EDITORIAL: Conflict of interests
The Education Bill (eighth amendment) is a case in point, which was amended to serve the business interests of some lawmakers who had investments in private colleges and schools
Like the lawmakers in the federal parliament, the elected representatives at the local levels and provincial assemblies will also be barred from joining banks and financial institutions (BFIs).
The Nepal Rastra Bank, the central regulatory bank, issued a circular on Monday barring the elected representatives of all levels from holding any posts – director or member of board of directors – of any BFIs to avoid conflict of interest and maintain good financial governance in all banks and financial institutions.
Last year, the NRB and Ministry of Finance had jointly prepared a draft bill on the banks and financial institutions in which lawmakers would not be allowed to represent the board of any financial institutions, and it had also suggested that no one can remain as chairman of the board of directors of any financial institution for more than two terms of four-year term each.
But the parliamentary Finance Committee overturned both the provisions suggested by the NRB and the Finance Ministry and submitted the revised bill to the full house of Parliament.
The full House, however, returned the bill to the Finance Committee after much criticism from all walks of life, stating that the lawmakers, who had made sundry investment in financial institutions, were more concerned about their interest than with good financial governance.
They were criticized for indulging in conflict of interest which would compromise the depositors’ and public interests. The Finance Committee had to make a correction in the revised bill on banks and financial institutions barring the lawmakers from becoming members of the board of directors of any financial institution.
This provision was incorporated in the BAFI Act to avoid conflict of interest of an elected person who could otherwise use his/her influence in the decision-making processes of a financial institution and such influence can also affect the financial health of a bank and financial institution.
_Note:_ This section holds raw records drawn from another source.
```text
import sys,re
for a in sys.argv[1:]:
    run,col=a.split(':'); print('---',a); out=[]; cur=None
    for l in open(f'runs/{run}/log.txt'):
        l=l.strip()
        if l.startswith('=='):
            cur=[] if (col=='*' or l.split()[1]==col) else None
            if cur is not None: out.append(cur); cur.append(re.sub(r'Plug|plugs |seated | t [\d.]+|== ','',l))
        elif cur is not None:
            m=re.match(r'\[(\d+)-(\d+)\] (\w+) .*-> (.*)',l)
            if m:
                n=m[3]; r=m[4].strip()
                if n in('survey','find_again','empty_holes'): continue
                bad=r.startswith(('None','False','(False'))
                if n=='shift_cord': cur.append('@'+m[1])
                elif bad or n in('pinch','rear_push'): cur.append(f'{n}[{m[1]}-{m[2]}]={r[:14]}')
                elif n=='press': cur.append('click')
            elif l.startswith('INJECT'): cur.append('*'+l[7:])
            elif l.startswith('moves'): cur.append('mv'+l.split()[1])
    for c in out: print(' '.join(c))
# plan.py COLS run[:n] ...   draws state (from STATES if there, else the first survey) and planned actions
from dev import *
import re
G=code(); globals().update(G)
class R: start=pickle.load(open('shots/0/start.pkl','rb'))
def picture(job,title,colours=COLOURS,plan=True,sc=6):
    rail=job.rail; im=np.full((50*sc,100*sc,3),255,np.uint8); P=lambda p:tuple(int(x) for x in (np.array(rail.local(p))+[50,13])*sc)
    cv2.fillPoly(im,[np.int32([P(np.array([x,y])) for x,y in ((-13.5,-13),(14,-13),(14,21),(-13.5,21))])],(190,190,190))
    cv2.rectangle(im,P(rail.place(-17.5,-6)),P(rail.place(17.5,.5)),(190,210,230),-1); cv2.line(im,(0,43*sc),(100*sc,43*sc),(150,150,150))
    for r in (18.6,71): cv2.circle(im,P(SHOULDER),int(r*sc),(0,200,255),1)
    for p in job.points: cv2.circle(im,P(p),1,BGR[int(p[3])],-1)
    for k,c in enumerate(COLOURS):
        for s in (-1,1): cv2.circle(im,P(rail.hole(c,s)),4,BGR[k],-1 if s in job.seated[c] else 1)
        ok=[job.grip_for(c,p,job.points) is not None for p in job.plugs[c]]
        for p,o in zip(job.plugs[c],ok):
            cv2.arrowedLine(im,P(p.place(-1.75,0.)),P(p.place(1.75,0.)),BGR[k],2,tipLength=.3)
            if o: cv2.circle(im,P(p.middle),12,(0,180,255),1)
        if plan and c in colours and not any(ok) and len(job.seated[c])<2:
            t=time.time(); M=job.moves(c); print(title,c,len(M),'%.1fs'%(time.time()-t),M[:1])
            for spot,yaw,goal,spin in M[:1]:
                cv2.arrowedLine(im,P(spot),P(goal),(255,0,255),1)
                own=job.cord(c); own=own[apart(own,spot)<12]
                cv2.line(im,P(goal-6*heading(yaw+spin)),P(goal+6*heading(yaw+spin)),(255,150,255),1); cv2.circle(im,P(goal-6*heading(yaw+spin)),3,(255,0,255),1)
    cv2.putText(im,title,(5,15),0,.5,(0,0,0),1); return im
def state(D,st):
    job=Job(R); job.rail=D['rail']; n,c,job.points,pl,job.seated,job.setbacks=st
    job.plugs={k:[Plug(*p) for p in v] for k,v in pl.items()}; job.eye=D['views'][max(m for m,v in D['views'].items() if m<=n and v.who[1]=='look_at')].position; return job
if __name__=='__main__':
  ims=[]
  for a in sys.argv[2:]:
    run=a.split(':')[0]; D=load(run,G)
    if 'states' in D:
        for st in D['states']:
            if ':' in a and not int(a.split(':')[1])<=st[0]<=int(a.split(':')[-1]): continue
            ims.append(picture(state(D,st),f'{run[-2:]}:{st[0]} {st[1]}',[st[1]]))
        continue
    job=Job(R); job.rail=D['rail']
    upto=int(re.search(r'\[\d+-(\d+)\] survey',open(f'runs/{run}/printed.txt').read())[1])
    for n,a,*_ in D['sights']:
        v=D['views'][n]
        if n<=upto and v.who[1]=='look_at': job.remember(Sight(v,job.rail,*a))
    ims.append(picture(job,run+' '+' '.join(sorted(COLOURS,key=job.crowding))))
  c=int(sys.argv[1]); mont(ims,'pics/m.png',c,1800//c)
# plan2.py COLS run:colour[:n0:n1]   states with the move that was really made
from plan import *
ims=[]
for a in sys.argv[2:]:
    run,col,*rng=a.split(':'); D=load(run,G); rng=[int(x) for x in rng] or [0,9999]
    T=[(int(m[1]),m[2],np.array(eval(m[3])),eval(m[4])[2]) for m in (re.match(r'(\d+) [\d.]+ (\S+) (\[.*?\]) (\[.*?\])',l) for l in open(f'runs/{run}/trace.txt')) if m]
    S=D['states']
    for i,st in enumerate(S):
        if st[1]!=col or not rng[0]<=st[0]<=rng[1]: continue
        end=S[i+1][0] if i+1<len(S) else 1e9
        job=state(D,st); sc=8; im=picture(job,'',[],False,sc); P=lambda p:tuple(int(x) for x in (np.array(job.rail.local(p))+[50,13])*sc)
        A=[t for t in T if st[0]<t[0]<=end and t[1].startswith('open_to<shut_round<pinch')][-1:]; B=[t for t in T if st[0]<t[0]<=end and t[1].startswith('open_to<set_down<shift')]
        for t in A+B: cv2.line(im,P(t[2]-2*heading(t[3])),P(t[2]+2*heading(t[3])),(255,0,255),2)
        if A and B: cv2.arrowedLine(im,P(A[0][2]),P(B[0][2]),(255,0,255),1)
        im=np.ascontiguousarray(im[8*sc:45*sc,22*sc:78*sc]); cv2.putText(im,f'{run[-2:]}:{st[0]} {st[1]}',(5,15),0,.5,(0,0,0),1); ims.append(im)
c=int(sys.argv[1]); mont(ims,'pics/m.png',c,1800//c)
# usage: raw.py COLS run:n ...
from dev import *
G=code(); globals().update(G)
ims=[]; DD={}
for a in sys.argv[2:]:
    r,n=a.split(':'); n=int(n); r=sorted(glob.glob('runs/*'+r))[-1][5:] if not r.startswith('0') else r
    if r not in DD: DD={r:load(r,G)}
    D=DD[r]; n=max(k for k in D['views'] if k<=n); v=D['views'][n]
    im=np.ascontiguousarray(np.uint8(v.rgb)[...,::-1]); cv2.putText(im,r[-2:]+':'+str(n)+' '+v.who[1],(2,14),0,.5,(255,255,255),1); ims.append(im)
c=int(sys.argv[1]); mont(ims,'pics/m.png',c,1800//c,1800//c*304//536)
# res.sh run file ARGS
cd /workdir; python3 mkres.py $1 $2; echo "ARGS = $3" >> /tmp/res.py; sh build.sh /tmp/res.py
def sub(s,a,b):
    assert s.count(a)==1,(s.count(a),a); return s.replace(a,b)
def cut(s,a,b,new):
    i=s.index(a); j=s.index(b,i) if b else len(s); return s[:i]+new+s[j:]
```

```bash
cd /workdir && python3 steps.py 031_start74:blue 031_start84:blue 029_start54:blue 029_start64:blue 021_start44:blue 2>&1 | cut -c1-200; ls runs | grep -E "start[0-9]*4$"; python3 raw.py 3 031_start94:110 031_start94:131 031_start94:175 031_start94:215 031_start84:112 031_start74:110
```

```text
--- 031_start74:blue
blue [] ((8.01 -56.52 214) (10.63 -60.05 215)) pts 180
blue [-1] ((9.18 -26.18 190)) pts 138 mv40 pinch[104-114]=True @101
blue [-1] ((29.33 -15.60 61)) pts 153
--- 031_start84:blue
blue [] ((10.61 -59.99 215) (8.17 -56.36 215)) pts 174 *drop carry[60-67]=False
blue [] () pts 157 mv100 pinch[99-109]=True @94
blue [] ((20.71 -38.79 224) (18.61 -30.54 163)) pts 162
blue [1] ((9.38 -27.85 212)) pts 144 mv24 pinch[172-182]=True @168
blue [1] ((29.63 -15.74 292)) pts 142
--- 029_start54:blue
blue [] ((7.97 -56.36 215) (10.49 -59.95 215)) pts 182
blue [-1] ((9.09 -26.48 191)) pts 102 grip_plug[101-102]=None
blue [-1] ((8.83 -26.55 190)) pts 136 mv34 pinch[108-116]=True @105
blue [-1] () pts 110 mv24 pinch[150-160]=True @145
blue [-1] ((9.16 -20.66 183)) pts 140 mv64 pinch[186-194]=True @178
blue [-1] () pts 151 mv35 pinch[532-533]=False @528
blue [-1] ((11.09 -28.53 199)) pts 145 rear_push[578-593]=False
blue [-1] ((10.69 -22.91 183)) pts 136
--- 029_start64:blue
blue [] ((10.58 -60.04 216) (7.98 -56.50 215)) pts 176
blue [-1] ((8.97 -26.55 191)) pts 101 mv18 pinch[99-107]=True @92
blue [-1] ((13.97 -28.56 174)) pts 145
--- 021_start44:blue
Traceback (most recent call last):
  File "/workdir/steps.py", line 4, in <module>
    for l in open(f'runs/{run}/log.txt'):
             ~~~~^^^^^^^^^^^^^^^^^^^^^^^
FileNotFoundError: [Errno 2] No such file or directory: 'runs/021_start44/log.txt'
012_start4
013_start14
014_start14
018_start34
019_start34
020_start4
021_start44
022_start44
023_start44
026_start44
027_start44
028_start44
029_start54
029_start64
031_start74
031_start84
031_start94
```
The NRB’s latest circular to the local and provincial representatives is timely and appropriate as they would not be tempted in joining any financial institution but solely dedicate themselves for public service.
The NRB and the Finance Ministry had to lobby for barring the elected persons from taking any position in decision-making bodies of financial institutions after they found that many lawmakers had business interests in profitable sectors such as education, medical colleges and cooperatives, to name a few.
As their interest grew in financial matters, most lawmakers who had made investments on education and medical colleges, lobbied for drafting, revising or repealing laws purely to serve their business interests.
Making laws to serve the vested interests of certain business groups is betrayal to national and public interests and a clear violations of the Parliamentary Rules number 200 and 233 (e), which clearly bars the lawmakers from taking part in discussions of a bill if his/her business interest is directly involved.
The Education Bill (eighth amendment) is a case in point, which was amended to serve the business interests of some lawmakers who had investments in private colleges and schools.
The duty of elected representatives is to serve the people and nation in accordance with the law. They should keep themselves away from any monetary gains or temptations.
Maternity services
At least 60 per cent of pregnant women in Nepal are availing of safe delivery and maternity services from birthing centers. This number is said to be the highest in the entire South Asian region which is very encouraging news for the Nepali people.
Significant strides have been made in this sector as the mother and child care campaign being launched by the government is benefiting many by providing modern delivery services. Free service is being provided by the government for reproductive health which appears to have paid off.
Meanwhile, the government aims to further reduce maternity mortality to 90 from the present rate of 134 per 100,000 pregnant women and new mothers and doing away with infant mortality. The child mortality rate is now 21 per 1,000 live births.
The concerned should keep up the good work they are doing and even do better by meeting the target set for providing modern maternity services to more women particularly for those in the rural and remote areas.